Natürlich gab es das auch schon früher: Nacktfotos, die in einer Partnerschaft oder an anderer Stelle einvernehmlich gefertigt wurden. Derartige Abbildungen führten jedoch nur in seltensten Fällen zu juristischen Auseinandersetzungen. Dies lag sicher daran, dass in der Zeit analoger Fotografie das Verbreiten derartiger Fotos deutlich schwieriger war, als es heute ist. Messengerdienste, soziale Netzwerke oder auch Videoportale, auf denen jeder Fotos und Videos hochladen kann, geben in den letzten Jahren immer wieder Anlass nicht nur zu Strafverfahren, sondern auch zu familienrechtlichen Verfahren, die ein Schmerzensgeld zum Gegenstand haben. Der Beitrag gibt im Wege einer knappen Zusammenfassung einen Überblick über die Voraussetzungen und Zumessungskriterien eines derartigen Schmerzensgeldes, stellt hierzu ergangene Rechtsprechung exemplarisch vor und bietet zuletzt auch ein Antragsmuster.

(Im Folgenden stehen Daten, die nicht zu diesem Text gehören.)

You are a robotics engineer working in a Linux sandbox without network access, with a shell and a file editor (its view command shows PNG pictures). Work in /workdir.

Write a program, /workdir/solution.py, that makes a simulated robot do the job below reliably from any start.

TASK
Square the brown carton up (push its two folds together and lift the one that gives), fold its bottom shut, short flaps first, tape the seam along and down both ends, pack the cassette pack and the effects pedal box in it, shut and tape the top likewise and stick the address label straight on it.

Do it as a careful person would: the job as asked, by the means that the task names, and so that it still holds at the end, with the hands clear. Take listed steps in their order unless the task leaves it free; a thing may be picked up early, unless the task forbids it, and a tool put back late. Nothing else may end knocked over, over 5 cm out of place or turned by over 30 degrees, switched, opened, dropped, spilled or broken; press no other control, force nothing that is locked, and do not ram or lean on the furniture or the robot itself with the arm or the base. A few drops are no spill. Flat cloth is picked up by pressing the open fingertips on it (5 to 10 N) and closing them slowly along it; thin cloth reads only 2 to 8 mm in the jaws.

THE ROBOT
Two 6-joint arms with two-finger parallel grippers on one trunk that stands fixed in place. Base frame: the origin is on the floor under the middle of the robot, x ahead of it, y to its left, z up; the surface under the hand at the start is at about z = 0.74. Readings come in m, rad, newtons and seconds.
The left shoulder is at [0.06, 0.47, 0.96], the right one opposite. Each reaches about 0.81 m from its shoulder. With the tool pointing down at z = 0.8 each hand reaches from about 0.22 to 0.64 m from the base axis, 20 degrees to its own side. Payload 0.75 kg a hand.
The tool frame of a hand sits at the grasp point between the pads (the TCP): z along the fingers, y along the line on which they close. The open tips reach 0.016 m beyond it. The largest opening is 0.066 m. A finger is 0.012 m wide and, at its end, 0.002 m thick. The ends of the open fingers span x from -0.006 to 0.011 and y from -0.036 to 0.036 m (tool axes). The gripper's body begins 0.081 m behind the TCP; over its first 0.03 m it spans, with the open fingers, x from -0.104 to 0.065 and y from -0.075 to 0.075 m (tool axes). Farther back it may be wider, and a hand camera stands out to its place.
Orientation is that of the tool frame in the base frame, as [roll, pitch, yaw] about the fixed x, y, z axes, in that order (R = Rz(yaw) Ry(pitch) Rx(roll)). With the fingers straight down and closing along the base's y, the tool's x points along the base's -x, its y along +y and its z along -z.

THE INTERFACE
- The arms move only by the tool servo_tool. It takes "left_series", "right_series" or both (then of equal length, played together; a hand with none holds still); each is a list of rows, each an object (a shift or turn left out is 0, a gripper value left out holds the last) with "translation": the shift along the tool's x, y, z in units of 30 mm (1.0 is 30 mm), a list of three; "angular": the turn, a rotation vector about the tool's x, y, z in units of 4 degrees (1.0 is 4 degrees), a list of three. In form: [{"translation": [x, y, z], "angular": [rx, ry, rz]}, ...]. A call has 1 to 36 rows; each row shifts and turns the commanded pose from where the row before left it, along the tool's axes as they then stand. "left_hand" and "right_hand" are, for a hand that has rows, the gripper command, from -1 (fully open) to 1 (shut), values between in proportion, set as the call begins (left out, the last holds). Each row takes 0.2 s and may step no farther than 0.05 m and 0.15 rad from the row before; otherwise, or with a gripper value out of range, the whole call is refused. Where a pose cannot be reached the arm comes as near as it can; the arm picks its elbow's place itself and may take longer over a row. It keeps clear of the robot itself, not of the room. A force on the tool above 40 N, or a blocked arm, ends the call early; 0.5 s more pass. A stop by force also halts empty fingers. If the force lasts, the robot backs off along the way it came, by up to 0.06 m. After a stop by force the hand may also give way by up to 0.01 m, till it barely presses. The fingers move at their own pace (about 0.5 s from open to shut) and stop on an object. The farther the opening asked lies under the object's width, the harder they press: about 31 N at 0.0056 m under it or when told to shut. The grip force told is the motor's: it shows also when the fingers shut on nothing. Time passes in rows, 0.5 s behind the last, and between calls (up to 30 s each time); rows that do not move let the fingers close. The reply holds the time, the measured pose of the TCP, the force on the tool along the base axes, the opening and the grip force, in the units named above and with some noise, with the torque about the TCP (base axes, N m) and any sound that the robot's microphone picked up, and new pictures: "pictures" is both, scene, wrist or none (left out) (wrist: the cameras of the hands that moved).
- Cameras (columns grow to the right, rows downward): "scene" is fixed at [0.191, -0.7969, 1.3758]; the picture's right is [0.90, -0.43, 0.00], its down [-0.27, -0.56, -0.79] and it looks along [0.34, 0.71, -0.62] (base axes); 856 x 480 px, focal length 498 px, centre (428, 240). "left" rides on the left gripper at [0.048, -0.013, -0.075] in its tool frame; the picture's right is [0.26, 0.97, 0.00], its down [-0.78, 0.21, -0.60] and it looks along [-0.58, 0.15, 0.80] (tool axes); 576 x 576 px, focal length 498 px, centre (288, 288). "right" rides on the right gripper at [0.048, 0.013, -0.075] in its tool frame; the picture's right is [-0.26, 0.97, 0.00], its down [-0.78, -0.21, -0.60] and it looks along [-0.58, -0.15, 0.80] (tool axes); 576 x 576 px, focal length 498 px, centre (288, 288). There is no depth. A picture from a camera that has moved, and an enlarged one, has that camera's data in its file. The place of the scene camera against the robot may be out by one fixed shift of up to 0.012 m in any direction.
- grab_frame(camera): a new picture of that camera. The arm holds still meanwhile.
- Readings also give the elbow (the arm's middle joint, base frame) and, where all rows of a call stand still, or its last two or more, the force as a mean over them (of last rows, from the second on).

I. Übliche Anspruchsgrundlagen

1. Das allgemeine Persönlichkeitsrecht als Schmerzensgeldgrundlage

2. Verletzung eines Schutzgesetzes

II. Grundlagen der Schmerzensgeldbemessung

III. Bezifferung des Antrags und (Rechtsmittel-)Beschwer

IV. Praxishilfe: Kriterienkatalog bei Nacktfoto-Schmerzensgeld

V. Rechtsprechungsübersicht

VI. Musterantrag zum Nacktfoto-Schmerzensgeld


I. Übliche Anspruchsgrundlagen

Anspruchsgrundlage des Schmerzensgeldanspruchs wegen der Verbreitung von Nacktfotografie sind § 823, § 253 Abs. 2 BGB.[1] Ist nämlich wegen einer Verletzung des Körpers, der Gesundheit, der Freiheit oder der sexuellen Selbstbestimmung Schadensersatz zu leisten, kann nach letztgenannter Norm auch wegen des Schadens, der nicht Vermögensschaden ist, eine billige Entschädigung in Geld gefordert werden. Dabei geht die Rechtsprechung ohne weiteres davon aus, dass die nicht gewollte Veröffentlichung von Nacktbildern sowohl einen Verstoß gegen § 823 Abs. 1 BGB i.V.m. Art. 1, Art. 2 Abs. 1 GG darstellen kann als auch eine Verletzung eines Schutzgesetzes nach § 823 Abs. 2 BGB, § 201a StGB bzw. § 22 KUG.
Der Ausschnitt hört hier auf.